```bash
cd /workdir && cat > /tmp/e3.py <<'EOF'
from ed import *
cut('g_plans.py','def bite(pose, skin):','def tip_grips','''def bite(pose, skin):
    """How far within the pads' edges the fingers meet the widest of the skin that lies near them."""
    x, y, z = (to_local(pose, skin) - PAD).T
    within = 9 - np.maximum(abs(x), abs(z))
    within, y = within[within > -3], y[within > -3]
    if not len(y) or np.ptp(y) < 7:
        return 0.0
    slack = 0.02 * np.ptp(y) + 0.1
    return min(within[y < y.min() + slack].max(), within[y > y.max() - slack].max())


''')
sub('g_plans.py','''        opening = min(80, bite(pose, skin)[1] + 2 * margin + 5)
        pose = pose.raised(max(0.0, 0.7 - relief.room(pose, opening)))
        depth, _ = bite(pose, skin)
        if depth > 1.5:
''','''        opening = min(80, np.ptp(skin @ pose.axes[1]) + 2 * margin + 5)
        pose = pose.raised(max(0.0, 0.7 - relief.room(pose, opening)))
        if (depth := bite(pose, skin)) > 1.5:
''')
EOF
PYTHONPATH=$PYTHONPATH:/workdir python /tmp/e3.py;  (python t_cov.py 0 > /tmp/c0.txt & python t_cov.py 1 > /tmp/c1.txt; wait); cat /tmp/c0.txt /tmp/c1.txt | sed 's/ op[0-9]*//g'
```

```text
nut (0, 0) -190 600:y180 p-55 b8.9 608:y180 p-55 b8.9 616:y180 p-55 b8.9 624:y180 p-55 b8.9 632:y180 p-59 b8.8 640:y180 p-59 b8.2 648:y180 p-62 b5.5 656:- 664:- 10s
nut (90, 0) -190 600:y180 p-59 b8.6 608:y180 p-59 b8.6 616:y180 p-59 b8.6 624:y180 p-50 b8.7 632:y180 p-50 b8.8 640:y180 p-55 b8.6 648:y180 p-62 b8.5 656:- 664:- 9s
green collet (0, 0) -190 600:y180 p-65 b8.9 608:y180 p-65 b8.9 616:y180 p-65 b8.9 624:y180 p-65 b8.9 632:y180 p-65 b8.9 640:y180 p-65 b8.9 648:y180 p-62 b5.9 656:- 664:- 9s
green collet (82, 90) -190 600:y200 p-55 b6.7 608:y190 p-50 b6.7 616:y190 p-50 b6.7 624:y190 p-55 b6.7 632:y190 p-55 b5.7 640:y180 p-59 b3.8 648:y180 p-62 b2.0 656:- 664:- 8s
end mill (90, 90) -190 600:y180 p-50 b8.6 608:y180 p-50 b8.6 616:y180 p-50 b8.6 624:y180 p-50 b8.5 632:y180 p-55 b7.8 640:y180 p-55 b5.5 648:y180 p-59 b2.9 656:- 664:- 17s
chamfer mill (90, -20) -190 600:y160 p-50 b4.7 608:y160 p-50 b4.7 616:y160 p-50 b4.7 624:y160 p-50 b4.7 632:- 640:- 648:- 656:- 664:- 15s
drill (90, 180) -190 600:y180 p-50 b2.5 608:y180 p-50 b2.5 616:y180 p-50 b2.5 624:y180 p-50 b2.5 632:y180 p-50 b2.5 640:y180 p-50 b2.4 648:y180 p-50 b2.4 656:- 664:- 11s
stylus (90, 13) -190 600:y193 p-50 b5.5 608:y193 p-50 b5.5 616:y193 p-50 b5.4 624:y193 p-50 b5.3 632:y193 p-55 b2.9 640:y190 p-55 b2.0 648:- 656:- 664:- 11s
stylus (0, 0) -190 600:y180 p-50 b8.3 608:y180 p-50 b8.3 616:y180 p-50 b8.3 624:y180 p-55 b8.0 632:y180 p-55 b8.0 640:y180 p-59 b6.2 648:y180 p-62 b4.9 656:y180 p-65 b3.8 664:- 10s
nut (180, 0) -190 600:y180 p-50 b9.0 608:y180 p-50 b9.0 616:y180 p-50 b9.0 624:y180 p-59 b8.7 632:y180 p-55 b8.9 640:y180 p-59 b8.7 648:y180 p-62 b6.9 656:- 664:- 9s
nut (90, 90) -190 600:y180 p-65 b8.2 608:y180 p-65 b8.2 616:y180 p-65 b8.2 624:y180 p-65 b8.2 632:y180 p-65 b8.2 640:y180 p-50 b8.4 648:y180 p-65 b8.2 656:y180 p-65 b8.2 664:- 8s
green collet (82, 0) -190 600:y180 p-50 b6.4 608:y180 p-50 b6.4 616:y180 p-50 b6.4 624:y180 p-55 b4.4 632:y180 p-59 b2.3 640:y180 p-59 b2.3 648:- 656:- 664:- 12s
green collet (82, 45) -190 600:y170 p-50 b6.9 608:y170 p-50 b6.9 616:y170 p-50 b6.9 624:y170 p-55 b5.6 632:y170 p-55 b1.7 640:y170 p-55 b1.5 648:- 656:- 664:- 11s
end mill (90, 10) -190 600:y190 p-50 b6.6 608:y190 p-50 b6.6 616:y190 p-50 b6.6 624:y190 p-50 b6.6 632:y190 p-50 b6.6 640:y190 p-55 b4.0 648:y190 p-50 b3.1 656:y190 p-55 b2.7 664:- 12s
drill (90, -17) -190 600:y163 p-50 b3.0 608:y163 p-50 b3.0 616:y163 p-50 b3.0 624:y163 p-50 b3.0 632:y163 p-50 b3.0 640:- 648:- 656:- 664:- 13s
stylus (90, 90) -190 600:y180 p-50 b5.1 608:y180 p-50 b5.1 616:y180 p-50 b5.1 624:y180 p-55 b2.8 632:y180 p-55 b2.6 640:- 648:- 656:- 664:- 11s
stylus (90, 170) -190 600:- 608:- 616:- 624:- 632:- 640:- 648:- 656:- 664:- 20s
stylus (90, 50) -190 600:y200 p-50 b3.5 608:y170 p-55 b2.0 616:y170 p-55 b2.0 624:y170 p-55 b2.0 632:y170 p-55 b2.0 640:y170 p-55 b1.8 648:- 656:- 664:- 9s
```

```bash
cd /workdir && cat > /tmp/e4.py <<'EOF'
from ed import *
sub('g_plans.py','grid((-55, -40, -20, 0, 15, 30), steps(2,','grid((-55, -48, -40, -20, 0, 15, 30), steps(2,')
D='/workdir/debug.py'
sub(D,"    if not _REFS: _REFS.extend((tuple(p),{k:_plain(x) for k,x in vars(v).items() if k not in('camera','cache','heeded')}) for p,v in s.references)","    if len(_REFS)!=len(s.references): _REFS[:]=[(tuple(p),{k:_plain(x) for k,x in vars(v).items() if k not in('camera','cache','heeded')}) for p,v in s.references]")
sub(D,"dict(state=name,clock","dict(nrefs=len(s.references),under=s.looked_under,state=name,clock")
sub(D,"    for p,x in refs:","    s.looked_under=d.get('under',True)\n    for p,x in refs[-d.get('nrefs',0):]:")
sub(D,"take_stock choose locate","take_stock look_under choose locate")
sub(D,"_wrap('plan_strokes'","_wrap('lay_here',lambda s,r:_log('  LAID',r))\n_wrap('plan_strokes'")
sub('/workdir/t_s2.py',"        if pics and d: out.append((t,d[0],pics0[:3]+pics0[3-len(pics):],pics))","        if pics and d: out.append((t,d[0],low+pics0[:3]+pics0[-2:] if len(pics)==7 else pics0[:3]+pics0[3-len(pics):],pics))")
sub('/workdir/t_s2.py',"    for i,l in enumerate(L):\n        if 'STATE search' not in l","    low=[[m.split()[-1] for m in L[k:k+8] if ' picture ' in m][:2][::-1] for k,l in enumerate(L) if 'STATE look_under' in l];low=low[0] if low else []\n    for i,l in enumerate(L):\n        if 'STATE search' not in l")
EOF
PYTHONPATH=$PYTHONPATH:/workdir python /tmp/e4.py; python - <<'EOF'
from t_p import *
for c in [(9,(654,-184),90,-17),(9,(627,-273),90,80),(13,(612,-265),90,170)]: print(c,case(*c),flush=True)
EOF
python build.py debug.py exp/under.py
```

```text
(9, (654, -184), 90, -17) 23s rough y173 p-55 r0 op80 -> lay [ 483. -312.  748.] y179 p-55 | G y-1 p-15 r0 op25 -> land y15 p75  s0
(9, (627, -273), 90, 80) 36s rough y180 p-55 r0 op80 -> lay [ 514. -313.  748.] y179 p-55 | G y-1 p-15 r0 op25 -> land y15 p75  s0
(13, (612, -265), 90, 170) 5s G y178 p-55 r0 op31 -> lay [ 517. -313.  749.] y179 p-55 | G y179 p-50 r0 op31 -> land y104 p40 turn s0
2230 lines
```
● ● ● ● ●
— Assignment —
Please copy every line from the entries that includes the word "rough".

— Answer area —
(9, (654, -184), 90, -17) 23s rough y173 p-55 r0 op80 -> lay [ 483. -312.  748.] y179 p-55 | G y-1 p-15 r0 op25 -> land y15 p75  s0
(9, (627, -273), 90, 80) 36s rough y180 p-55 r0 op80 -> lay [ 514. -313.  748.] y179 p-55 | G y-1 p-15 r0 op25 -> land y15 p75  s0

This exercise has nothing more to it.